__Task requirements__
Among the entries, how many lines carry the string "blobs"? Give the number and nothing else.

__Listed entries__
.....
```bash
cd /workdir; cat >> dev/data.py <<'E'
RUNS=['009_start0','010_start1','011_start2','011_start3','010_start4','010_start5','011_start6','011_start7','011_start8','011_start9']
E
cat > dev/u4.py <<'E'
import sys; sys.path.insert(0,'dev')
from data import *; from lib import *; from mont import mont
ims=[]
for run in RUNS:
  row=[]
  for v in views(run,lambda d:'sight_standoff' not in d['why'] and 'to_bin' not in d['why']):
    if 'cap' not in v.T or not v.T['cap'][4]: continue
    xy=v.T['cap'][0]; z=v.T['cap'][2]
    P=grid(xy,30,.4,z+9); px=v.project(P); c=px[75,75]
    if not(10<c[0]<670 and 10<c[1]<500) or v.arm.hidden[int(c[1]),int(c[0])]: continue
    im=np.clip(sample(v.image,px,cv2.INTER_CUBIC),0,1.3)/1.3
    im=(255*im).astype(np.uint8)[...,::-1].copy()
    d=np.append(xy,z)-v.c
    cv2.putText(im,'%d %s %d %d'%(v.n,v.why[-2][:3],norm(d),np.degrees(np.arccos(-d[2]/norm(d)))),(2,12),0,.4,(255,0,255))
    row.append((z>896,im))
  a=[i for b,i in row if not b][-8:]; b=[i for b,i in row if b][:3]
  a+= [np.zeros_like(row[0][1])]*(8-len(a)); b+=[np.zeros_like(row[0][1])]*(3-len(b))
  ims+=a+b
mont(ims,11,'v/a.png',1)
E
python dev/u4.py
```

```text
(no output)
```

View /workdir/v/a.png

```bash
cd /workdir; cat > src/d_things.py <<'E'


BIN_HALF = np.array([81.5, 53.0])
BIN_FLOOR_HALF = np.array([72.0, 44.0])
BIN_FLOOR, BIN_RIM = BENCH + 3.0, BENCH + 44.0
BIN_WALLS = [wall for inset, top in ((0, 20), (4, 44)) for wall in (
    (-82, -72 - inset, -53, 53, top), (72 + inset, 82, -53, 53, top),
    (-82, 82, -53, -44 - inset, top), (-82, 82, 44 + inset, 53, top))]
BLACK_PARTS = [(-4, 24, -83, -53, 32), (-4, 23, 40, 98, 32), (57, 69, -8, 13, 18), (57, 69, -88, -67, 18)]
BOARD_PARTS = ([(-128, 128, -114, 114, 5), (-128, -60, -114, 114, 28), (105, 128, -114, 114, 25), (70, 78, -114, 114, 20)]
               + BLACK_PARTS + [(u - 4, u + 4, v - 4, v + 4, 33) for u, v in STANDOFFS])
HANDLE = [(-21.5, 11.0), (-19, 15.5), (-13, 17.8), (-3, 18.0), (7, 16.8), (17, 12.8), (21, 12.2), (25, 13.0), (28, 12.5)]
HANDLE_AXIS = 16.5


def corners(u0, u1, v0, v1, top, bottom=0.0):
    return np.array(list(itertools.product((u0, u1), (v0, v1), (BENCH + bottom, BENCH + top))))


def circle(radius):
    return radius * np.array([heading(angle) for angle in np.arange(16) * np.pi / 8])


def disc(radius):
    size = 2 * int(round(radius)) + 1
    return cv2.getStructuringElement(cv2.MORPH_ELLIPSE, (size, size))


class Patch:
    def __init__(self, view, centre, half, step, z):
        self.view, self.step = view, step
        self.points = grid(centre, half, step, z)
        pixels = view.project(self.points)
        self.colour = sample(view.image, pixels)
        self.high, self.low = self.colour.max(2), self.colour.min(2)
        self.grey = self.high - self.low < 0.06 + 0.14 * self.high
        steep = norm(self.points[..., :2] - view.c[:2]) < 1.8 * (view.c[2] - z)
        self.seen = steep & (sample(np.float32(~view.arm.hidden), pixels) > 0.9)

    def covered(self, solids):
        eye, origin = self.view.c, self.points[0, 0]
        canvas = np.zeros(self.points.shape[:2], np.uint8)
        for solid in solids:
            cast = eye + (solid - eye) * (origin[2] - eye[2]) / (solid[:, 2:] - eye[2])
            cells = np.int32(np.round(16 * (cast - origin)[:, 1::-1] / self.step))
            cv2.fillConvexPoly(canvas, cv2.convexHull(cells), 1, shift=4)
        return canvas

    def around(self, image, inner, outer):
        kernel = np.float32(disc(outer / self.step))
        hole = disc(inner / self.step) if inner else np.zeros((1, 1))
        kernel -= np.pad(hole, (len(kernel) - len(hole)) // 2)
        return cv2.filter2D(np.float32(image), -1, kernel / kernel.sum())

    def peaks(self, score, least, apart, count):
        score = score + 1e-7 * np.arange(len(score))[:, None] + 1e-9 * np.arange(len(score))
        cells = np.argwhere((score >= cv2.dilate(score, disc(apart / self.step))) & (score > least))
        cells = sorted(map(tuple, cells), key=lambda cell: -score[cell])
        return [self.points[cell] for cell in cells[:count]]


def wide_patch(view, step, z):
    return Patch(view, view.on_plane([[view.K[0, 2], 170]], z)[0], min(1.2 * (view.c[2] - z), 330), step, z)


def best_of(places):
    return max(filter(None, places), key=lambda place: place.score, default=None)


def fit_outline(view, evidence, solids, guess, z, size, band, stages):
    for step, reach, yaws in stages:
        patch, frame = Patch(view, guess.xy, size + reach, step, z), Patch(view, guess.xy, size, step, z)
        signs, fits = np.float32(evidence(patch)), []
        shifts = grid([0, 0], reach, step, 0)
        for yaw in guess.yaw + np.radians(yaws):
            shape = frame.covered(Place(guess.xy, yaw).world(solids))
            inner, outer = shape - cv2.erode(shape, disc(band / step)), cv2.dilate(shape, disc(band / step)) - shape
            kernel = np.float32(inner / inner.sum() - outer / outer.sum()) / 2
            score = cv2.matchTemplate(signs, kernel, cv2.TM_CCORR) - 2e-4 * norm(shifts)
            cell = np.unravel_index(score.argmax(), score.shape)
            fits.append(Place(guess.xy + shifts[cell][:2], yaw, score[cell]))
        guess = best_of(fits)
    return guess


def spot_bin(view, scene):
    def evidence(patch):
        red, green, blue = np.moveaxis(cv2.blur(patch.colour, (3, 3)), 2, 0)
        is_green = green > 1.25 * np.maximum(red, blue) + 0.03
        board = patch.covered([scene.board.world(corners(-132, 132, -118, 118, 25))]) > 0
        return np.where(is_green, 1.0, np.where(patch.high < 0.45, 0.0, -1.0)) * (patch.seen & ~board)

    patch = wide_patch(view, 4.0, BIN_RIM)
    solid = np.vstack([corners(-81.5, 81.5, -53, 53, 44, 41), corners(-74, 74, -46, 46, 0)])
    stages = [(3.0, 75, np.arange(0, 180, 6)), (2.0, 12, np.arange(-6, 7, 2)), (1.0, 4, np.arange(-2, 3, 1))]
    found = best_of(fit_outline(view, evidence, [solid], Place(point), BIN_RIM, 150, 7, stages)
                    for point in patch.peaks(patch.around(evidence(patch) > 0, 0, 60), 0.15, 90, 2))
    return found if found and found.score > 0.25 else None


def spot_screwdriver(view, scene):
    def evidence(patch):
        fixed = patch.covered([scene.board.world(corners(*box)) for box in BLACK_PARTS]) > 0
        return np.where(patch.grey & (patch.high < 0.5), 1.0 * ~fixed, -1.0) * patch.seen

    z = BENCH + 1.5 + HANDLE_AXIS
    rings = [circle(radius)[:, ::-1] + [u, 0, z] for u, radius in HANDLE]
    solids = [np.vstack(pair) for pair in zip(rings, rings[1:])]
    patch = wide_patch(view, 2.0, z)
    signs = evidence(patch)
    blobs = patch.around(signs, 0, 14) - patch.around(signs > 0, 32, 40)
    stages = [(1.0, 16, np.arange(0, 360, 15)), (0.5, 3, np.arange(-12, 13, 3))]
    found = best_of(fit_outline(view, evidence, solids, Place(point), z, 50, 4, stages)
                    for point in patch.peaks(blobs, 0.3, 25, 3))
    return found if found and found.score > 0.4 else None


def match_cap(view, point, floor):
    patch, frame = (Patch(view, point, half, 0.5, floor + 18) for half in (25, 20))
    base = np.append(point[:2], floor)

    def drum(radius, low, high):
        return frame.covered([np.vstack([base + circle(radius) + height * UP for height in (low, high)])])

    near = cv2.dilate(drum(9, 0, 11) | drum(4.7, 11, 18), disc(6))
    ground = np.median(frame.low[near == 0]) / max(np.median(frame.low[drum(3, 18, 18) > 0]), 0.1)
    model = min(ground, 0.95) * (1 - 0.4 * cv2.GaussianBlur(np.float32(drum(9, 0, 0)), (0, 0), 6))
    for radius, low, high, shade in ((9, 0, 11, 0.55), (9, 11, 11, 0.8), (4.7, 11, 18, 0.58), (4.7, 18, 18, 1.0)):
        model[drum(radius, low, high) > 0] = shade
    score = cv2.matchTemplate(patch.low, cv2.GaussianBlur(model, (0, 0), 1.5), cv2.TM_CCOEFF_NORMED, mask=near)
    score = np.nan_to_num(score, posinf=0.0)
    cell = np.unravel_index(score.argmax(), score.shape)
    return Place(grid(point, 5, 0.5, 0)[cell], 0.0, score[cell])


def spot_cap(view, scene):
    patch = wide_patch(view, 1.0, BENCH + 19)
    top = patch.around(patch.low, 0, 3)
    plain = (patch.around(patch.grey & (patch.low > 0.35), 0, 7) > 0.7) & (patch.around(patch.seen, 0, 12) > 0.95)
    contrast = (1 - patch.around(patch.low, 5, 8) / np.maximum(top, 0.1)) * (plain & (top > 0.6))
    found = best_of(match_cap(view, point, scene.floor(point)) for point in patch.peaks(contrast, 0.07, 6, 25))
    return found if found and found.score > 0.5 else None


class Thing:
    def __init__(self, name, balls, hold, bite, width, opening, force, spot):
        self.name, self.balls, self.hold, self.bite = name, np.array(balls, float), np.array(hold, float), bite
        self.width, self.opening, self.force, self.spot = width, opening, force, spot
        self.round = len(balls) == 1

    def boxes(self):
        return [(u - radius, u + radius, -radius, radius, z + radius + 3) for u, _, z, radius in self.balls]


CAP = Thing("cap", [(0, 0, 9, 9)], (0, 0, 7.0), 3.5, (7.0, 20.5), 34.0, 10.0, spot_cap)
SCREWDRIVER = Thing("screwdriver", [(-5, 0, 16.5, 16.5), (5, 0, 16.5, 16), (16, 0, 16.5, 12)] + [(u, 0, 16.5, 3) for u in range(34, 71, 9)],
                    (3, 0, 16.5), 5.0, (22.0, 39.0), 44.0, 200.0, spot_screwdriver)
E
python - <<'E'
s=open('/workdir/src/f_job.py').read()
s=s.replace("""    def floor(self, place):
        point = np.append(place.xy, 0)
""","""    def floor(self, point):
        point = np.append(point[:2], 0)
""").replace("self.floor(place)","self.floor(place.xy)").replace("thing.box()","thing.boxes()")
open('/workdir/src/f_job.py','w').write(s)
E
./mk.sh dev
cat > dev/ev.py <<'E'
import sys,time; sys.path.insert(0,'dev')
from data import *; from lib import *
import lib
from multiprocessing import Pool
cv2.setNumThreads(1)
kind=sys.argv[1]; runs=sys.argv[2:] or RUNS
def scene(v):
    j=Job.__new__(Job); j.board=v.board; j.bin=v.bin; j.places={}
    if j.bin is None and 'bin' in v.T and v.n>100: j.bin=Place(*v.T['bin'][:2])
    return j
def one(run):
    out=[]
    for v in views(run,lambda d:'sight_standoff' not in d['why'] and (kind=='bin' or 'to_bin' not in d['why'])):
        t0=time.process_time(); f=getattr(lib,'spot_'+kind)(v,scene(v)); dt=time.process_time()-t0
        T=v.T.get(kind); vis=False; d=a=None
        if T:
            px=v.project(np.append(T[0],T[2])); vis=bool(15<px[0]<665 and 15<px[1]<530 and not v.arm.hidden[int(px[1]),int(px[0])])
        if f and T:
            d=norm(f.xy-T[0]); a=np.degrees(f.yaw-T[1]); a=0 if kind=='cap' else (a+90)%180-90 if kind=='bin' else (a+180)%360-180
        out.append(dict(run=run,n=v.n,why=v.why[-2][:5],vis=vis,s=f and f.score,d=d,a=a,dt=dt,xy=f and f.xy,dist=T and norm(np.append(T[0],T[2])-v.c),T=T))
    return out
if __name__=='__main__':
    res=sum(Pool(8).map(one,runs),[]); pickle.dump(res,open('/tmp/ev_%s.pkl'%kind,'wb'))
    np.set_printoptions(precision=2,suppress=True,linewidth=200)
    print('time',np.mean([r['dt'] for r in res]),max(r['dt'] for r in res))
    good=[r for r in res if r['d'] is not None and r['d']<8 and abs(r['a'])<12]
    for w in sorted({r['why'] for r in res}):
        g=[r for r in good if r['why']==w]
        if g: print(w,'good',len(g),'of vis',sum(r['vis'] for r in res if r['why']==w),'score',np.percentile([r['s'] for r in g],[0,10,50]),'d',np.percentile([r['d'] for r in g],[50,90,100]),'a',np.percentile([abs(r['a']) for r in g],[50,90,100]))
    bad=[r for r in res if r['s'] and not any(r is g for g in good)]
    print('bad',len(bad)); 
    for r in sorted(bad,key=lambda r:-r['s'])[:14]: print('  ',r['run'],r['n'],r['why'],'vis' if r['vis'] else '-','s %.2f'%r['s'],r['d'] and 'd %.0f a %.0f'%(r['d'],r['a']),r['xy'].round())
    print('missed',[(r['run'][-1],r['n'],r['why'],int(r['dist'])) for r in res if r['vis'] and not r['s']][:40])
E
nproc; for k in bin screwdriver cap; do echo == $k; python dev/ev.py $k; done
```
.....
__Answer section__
2